En las últimas semanas, dentro del Partido Republicano, y de acuerdo a voces tan autorizadas como la del posible líder de la oposición al Partido Demócrata en el Senado, Rand Paul, se ha venido afirmando el apoyo, cuando menos novedoso, a la reforma migratoria de la Administración Obama, que tiene como propósito normalizar la situación de irregular de los millones de migrantes, especialmente latinos, del país. Una posición, aparte de novedosa, que contrasta frontalmente, aunque no sin resquicios, con la postura de la sección ultraconservadora de Tea Party, que mantiene su discurso marcadamente anti-inmigrante.

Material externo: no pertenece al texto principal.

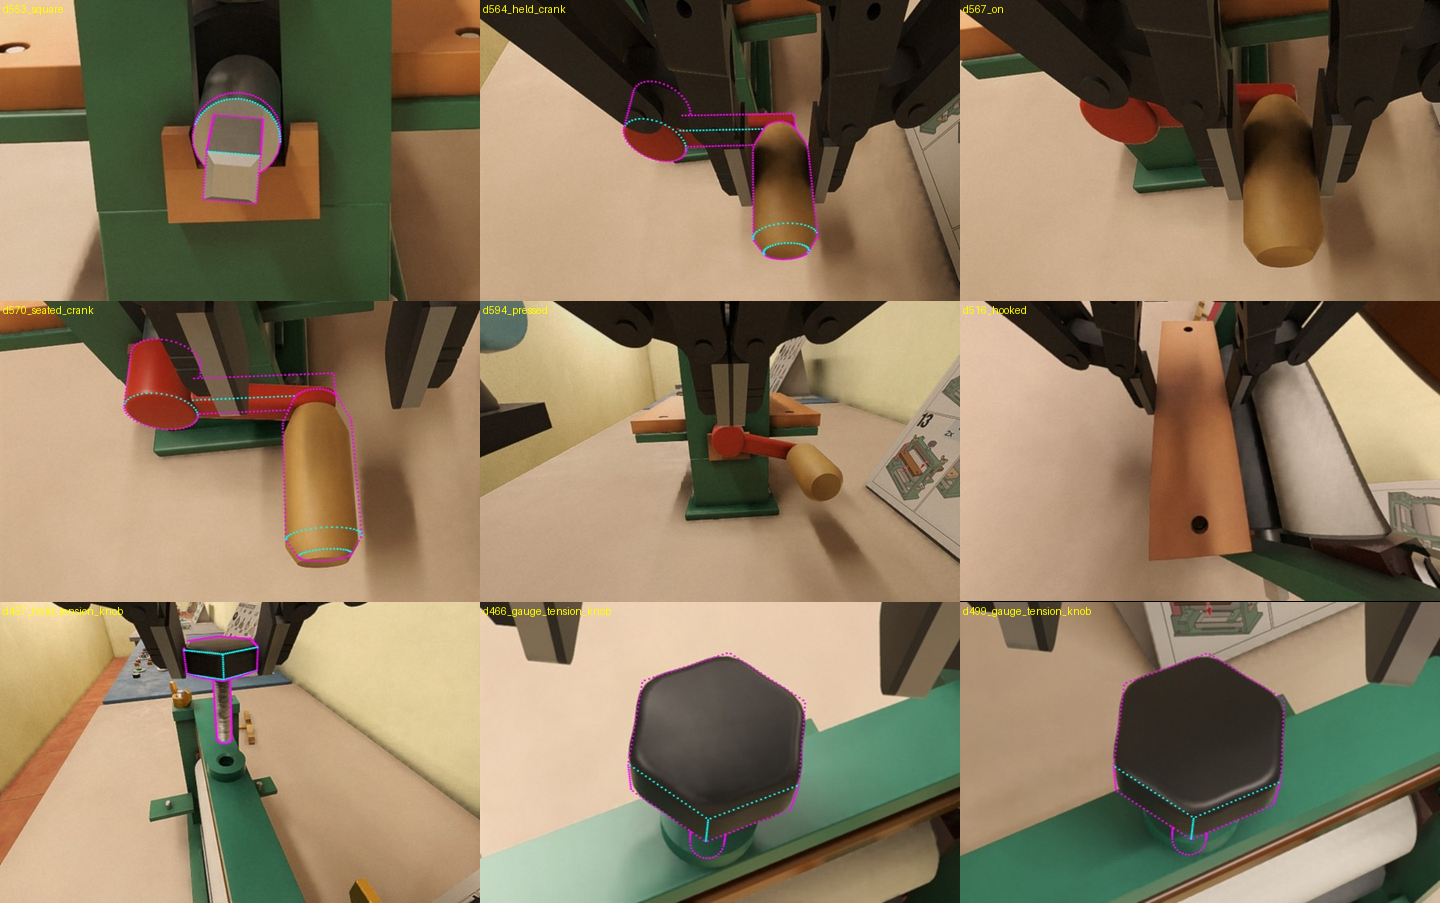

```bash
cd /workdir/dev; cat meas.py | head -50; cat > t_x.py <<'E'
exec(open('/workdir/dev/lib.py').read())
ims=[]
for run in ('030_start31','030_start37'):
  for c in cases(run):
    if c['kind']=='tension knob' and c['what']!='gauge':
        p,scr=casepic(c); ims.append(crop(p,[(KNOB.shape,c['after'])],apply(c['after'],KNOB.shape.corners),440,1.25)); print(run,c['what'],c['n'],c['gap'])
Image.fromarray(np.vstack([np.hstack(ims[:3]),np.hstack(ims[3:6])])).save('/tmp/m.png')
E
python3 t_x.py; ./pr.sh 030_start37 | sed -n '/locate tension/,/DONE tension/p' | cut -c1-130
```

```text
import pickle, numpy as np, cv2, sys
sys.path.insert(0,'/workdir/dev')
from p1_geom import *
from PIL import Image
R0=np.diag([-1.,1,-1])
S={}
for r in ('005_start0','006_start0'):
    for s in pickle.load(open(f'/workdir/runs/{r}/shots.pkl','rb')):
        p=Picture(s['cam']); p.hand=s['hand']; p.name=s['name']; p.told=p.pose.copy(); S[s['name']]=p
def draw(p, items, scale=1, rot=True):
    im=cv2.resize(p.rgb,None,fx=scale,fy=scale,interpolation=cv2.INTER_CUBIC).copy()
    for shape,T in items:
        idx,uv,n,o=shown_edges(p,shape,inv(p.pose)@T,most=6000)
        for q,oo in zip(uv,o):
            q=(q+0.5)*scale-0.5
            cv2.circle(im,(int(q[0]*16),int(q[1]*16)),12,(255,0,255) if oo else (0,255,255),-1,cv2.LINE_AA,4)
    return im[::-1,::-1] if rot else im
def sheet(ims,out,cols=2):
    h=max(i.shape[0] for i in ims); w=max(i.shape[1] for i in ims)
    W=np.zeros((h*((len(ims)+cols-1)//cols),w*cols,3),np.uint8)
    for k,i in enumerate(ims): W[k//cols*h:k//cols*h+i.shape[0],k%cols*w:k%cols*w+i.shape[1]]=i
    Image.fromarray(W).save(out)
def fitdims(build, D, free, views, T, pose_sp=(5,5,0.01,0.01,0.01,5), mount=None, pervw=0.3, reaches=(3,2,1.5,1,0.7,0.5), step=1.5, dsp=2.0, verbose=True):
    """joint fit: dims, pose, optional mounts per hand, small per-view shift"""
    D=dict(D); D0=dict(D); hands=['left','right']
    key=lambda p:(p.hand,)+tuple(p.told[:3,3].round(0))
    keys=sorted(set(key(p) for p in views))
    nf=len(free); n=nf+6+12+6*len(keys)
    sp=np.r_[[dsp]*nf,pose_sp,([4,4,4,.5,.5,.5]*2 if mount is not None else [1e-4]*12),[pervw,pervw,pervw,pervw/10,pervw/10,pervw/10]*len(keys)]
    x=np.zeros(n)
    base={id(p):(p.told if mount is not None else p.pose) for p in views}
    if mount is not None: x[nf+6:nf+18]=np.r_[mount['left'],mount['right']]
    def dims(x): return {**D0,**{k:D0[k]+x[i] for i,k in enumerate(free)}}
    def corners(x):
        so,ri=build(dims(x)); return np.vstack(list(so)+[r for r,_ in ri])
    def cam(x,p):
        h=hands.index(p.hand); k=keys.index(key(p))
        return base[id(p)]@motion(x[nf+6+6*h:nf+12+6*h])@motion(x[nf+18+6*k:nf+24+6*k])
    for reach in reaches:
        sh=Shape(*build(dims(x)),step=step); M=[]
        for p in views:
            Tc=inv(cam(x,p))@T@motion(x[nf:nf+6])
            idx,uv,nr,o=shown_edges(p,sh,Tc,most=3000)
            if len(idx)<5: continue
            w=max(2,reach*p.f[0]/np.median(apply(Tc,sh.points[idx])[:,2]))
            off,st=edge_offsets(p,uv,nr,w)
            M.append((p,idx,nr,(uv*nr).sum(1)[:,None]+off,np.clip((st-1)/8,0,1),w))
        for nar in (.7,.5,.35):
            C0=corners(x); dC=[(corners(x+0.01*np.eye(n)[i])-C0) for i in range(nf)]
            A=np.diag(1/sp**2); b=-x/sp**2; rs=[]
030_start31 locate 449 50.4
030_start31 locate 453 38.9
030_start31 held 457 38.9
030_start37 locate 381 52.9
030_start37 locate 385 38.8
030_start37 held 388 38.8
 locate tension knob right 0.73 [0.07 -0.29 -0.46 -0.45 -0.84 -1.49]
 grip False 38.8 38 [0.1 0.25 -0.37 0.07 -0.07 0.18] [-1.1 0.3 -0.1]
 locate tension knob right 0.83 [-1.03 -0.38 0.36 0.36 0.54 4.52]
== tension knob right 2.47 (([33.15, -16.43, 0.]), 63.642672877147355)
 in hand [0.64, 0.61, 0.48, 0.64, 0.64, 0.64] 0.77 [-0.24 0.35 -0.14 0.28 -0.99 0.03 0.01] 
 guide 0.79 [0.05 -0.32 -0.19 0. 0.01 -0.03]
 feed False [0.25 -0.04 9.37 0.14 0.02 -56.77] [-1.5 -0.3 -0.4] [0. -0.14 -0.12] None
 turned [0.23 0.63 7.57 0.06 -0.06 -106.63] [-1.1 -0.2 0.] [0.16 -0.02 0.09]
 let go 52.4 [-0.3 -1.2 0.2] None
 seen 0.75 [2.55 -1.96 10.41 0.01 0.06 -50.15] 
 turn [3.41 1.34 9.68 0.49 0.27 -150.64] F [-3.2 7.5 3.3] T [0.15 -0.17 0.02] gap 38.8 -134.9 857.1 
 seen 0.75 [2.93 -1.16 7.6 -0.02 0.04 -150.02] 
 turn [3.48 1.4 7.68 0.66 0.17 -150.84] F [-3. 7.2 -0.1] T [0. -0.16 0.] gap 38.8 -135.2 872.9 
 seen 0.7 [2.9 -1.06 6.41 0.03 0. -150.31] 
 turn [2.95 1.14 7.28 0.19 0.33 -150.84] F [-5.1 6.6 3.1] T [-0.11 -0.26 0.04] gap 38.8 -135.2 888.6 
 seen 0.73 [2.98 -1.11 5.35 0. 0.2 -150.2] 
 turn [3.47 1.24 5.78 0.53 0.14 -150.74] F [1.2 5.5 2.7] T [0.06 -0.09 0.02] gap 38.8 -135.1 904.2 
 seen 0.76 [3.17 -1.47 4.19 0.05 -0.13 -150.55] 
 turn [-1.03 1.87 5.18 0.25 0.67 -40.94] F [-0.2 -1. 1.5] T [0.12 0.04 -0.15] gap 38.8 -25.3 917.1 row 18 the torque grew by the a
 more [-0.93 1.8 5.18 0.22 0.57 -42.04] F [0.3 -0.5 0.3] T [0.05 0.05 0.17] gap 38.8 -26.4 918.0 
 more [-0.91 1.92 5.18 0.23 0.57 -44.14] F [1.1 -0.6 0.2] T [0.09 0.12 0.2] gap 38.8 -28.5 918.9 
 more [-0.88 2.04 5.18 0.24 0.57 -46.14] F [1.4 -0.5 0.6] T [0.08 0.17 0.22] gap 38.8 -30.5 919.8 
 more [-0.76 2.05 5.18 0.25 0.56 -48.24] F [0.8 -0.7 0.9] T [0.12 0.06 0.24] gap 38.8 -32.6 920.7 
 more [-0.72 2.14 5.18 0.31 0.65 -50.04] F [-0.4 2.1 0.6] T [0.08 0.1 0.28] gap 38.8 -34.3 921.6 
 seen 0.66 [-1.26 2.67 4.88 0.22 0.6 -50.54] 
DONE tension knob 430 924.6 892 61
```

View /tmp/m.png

Sorprende que el Partido Republicano se refiera a la necesidad de “sacar de las sombras” a los millones de inmigrantes irregulares, del mismo modo que sorprendía cuando en campaña, el reelegido presidente Barack Obama hacía continuos guiños al electorado latino siendo el presidente más duro con los migrantes indocumentados. Tanto es así, que las sanciones por situación irregular pasaron de un millón de dólares en 2007 a trece millones en 2012 y, por ejemplo, con su gobierno se produjeron más deportaciones que con su predecesor republicano de George W. Bush, hasta tal punto que sólo en 2012 se llevaron a cabo más de 400.000.
Dadas estas circunstancias, cabría pensar en que la reforma migratoria estadounidense responde, más bien, a una cuestión de oportunismo político y económico más que a un acto de filantropía.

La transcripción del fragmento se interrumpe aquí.